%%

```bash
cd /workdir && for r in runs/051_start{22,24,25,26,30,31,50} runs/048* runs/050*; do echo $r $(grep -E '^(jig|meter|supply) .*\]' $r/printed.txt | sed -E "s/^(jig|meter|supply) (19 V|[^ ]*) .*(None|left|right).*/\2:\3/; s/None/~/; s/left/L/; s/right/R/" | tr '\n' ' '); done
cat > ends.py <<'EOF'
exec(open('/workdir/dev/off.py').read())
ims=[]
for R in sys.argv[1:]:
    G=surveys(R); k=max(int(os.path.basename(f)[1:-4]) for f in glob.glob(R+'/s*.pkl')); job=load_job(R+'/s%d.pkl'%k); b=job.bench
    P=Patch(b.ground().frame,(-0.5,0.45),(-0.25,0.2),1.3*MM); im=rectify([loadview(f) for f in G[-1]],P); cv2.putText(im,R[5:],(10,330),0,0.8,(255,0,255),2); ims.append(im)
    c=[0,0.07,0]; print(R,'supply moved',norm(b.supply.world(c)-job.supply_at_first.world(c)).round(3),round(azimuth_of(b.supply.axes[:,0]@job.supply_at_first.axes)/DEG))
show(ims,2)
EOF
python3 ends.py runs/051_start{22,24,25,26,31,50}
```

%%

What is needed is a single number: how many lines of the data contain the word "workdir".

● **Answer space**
2